Investing in the era of misinformation 

The Internet is sort of like the ocean—once pristine and now completely filled with all sorts of garbage. (Er, sorry for the depressing metaphor.) As investors, one of the increasingly complicated parts of our job is to seek out parts of the Internet that actually provide value—meaningful business analysis, thoughtful interpretation of news, well-balanced viewpoints, etc. Equally important is to simply avoid the trash vortexes that float around the Web, which can lead to ill-informed ideas and, in turn, bad investing decisions. This week, Harpers’ cover story Bad News examines the current state of the Internet, and how large technology firms are increasingly shaping reality for billions of people around the globe. To be sure, the article is not directly about investing, but in a sort of McLuhan-esque way, the piece offers a thought-provoking analysis of how our collective media and Internet diet shapes what we believe and who we are — and how, in turn, we make decisions that affect all aspects of our lives.

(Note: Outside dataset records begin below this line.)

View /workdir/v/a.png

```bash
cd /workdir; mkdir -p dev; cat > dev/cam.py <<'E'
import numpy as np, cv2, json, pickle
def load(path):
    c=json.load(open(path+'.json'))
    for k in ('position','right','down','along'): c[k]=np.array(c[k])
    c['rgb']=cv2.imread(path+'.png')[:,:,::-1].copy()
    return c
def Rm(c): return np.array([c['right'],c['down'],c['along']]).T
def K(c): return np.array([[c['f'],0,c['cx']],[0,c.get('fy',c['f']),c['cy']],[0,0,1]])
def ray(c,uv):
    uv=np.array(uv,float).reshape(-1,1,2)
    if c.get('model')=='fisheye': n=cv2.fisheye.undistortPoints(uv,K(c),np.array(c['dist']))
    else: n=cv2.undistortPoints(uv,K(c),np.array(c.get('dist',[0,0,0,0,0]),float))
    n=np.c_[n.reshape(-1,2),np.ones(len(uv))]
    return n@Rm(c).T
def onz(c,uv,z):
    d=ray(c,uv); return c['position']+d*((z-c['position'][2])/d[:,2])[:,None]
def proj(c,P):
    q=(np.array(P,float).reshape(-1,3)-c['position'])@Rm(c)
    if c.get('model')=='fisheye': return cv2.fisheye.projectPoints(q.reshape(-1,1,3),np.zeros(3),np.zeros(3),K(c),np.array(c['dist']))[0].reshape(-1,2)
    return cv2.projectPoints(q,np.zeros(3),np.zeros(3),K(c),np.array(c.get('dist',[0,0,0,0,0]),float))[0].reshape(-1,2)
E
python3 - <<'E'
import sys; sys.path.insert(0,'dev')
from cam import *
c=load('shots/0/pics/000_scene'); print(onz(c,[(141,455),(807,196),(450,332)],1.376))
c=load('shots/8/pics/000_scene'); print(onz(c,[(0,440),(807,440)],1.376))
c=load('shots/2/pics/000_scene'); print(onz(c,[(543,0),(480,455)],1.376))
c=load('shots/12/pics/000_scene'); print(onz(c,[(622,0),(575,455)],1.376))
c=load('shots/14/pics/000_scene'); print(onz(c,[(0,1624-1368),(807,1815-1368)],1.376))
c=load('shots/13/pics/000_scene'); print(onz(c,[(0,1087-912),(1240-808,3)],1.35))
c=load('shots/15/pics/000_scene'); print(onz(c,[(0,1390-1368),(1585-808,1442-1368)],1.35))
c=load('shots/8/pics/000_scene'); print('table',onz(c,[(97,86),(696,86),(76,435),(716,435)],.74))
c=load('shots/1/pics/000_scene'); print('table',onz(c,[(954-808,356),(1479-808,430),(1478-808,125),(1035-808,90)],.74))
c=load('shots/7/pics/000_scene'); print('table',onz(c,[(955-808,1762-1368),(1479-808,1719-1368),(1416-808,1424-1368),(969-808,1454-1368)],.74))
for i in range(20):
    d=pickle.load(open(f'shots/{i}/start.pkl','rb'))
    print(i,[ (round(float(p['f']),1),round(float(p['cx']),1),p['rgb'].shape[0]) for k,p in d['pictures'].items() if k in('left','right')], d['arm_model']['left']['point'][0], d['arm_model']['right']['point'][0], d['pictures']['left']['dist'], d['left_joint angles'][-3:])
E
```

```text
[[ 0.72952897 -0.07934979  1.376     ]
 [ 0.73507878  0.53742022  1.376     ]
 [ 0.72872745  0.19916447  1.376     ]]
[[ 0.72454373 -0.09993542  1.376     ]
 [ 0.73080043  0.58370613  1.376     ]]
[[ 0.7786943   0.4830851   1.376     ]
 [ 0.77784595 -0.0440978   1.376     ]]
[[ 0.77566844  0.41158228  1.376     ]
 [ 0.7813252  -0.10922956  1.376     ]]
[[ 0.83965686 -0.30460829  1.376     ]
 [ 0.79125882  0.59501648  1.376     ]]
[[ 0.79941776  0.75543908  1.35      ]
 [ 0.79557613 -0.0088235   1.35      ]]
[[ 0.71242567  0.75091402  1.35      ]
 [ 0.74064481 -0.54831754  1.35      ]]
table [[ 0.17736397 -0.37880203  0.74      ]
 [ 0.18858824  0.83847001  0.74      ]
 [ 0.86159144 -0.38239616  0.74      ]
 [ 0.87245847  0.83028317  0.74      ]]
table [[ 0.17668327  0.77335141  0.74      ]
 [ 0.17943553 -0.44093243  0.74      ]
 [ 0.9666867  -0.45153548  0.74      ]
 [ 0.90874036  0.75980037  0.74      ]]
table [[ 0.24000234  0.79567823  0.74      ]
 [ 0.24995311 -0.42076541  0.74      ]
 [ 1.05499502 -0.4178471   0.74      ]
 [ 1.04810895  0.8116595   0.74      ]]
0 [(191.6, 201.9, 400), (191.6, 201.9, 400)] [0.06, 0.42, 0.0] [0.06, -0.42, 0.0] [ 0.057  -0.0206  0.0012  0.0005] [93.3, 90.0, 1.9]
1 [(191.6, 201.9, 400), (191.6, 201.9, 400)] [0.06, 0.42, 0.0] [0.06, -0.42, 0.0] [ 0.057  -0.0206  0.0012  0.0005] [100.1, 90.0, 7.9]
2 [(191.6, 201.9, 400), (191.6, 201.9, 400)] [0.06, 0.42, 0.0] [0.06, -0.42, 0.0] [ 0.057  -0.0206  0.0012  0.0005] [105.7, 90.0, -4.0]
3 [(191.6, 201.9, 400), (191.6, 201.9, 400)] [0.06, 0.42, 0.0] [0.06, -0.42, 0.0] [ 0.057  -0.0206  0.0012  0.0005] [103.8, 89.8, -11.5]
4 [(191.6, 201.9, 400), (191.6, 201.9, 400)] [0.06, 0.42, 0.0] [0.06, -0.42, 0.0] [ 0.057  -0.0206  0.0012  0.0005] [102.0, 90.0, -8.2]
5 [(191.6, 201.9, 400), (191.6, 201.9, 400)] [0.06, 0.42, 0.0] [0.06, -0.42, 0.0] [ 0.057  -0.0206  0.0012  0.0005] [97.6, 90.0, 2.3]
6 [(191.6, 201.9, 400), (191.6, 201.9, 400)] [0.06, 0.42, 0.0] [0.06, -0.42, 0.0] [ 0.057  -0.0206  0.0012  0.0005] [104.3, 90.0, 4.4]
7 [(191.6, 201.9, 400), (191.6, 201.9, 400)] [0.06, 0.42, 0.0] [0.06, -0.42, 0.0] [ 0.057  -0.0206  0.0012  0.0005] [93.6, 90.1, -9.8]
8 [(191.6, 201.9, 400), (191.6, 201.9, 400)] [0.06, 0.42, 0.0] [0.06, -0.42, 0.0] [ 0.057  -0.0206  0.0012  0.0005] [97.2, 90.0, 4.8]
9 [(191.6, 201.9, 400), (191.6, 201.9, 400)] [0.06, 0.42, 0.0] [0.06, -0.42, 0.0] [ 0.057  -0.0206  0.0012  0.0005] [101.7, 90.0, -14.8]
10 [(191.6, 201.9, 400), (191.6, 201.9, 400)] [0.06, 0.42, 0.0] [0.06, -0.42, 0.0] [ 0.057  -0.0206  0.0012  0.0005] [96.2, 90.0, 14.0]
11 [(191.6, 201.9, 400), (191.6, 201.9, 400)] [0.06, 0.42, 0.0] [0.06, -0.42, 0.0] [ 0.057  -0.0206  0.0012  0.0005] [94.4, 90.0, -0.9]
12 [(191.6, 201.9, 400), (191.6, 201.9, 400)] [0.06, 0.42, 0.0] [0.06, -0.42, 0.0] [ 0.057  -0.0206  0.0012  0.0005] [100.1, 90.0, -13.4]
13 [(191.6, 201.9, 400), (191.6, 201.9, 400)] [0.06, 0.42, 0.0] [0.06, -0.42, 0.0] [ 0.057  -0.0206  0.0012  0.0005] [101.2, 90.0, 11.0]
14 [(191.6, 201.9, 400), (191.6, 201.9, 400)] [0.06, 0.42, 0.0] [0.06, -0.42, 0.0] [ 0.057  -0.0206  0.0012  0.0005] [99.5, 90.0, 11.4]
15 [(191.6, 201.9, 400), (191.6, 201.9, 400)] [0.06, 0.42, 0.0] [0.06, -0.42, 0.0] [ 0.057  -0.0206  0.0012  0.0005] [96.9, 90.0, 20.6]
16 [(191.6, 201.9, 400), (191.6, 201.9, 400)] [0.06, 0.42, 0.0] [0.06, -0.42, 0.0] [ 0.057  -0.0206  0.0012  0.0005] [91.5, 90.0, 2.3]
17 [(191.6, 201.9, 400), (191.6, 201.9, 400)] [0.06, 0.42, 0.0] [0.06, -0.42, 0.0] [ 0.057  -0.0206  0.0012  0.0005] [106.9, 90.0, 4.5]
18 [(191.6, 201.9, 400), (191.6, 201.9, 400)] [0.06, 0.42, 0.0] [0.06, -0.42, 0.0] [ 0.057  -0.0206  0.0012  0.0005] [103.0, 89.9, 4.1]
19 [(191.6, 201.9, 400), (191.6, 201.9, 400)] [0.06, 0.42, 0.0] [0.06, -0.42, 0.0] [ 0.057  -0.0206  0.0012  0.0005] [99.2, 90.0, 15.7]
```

“Everyone scrounges this wasteland for tainted morsels of content, and it’s impossible to know exactly what anyone else has found, in what condition, and in what order. Nevertheless, our American is sure that what her fellow citizens are reading and watching is bad. According to a 2019 Pew survey, half of Americans think that “made-up news/info” is “a very big problem in the country today,” about on par with the “U.S. political system,” the “gap between rich and poor,” and “violent crime.” But she is most worried about disinformation, because it seems so new, and because so new, so isolable, and because so isolable, so fixable. It has something to do, she knows, with the algorithm.”


A few more links I enjoyed:  

“This week we had a conversation with Steven Wood founder of Greenwood Investors. We covered a variety of topics ranging from joining the board of 500-year-old Portuguese Institution, Steven’s latest book ‘The Builders’ and how he is writing it, the white paper he is publishing on how family businesses operate plus Steven is a huge psychology geek and he gave us an insight on how our left and right brain interact and what we can do to take full advantage of both sides.”
“China’s issue is that the starting line / opportunity to do so isn’t equal – those who have amassed a large piece during China’s high-growth phase (either through self-determination, or as a benefit of government support), are more advantaged and now have more power (bigger piece = more resources / access / connections = more power to acquire more pieces from others). These stronger players are always looking to grow too, and because of their advantages, naturally resources accrue to the top (‘rich get richer’) rather than flowing the other way around. Hence, this leads to an even wider income gap, and requires an even stronger force (the CCP) to stop this dynamic.”
“Done properly, stakeholder capitalism is not defined by political activism, opportunistic virtue-signaling, or brand sloganeering. It doesn’t necessarily need policy interventions, corporate governance reform, or amendments to company documentation to be pursued. And it certainly doesn’t work to the detriment of investors.”
“Some partners at EY, the accounting giant formerly known as Ernst & Young, are now testing a new workplace gimmick for the era of artificial intelligence. They spice up client presentations or routine emails with synthetic talking-head-style video clips starring virtual body doubles of themselves made with AI software—a corporate spin on a technology commonly known as deepfakes. The firm’s exploration of the technology, provided by UK startup Synthesia, comes as the pandemic has quashed more traditional ways to cement business relationships. Golf and long lunches are tricky or impossible, Zoom calls and PDFs all too routine.”